200+ Students Donate Blood At Interact Blood Drive

February 3, 2014

Stanford+Blood+Center+staff+attends+to+student+donors+during+2nd+period.

Stanford Blood Center staff attends to student donors during 2nd period.

They want your blood. Well, maybe just a pint of it…

On Friday, January 31, from 7:30 a.m. to 2:00 p.m., Club Interact hosted its annual blood drive in Lincoln’s small gym. The drive, sponsored and carried out by Stanford’s medical center, drew more than 200 blood donors.

Ms. Thai, Interact Club adviser, said, “We have 200-plus signed up to donate. There’s students, teachers, and community people.”

The event required a lot of leg work and coordination to make sure everything ran smoothly. “They [Stanford] were here at 6:15 and we were here at 6:00 to set up,” Ms. Thai said.
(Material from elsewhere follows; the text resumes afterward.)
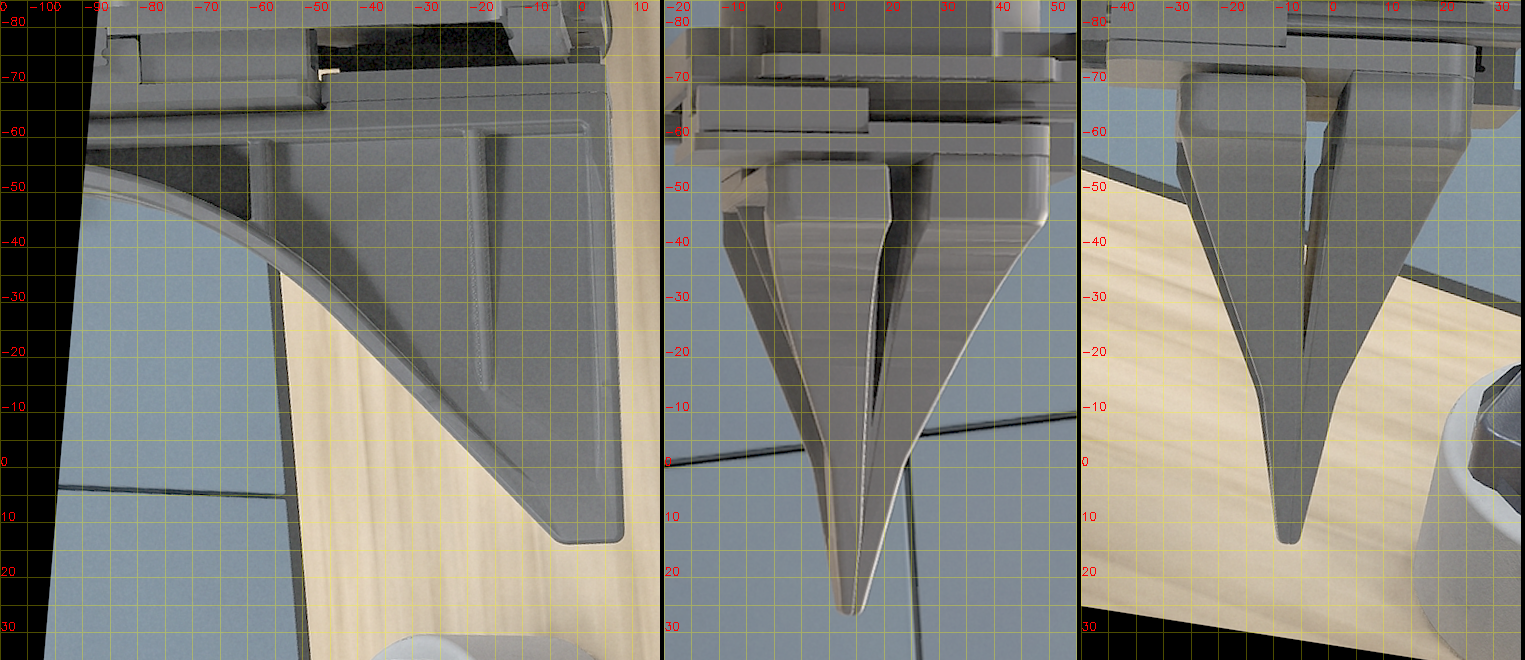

Interact Club members were excused from a couple of class periods to help out as runners, assistants to the medical staff, escorts, and also to run the donor recovery area. Justin Jio, sophomore, stated about his job, “what our role is, is to get all the supplies the medical people need, and also to escort the students over to the recovery table so they don’t faint.”

Students who signed up to donate were pulled out from their regular schedule for one class period. In the gym, they queued up in a back waiting room, then were called by staff to go into one of six blue cubicles for a consultation to make sure they were eligible to donate and aware of any risks. If all checked out, the student was led to a half-circle of about thirteen donation chairs.

Then came the needles. A medical staff member selected a vain in each participant’s arm, drawing out one “unit,” or pint, of blood, with the actual drawing of blood only lasting about 15 minutes. After they finished, students were provided with refreshments such as popcorn and cookies and given time to recover from the (literally) draining experience so they could resume their daily activities without a hitch.

Alisala Nunes, freshman and Interact volunteer, commented, “they give blood and lose some nutrients from that, so we have to bring their blood sugar back up by giving them sugary food.”

The prospect of having a needle jabbed into your arm can be frightening at first, even if you have done it before. Amanda Pipkin, senior and second-time donor, said about her experience, “it was a little bit scary, but not much. I would do it again because I want to help people.”

Zachary Pardo, also a senior, said, “it was not that bad. The worst part is the anticipation.” Pardo, like Pipkin, had participated in the Blood Drive in previous years.

Though for some, it was the first time donating blood. Stephanie Peña, senior, was all new to the experience. She admitted, “the needle, it kind of freaked me out, it was huge.”

People decided to donate for various reasons. One student mentioned that he had had brain surgery in the past, which had required him to receive his own transfusions of blood. He saw blood donation as an opportunity to give back, and to help others in a similar position to the one he had been in.

Sarah Holmes, junior, had a perspective similar to most students who showed up to the Drive, saying, “It’s for a good cause, and I know it’s gonna help someone.”

And Pardo commented, “if I ever needed it, I’d want someone to have done it for me.”

Blood transfusions are often a necessity for life, and blood drives across the world play a huge part in gathering the sufficient stockpiles of blood. In this case, all blood donated on Friday will go to patients in hospitals throughout the Bay Area.

Donations come from four general blood groups, which are further divided into dozens of blood types, like B-positive or O-negative. Donating can be a regular event (up to every 56 days for whole blood or every 28 days for plasma), or it can be a one-time or sporadic type of thing.

You may have heard stories about James Harrison, known as “the man with the golden arm.” Harrison is an Australian blood plasma donor whose rare type of plasma contains a strong antibody that is effective at treating Rhesus Disease. His over 1000 blood plasma donations, which he has given every 3 weeks for the past 57 years, are estimated to have saved the lives of 2.4 million babies with Rhesus Disease and other related conditions. Of course, not everyone has to have Harrison’s level of involvement, but his story gives an idea of all the good work that is made possible by blood and plasma donations.

One thing is for certain: all the blood drawn last Friday from Lincoln students will certainly find a good home in someone who really needs it tomorrow.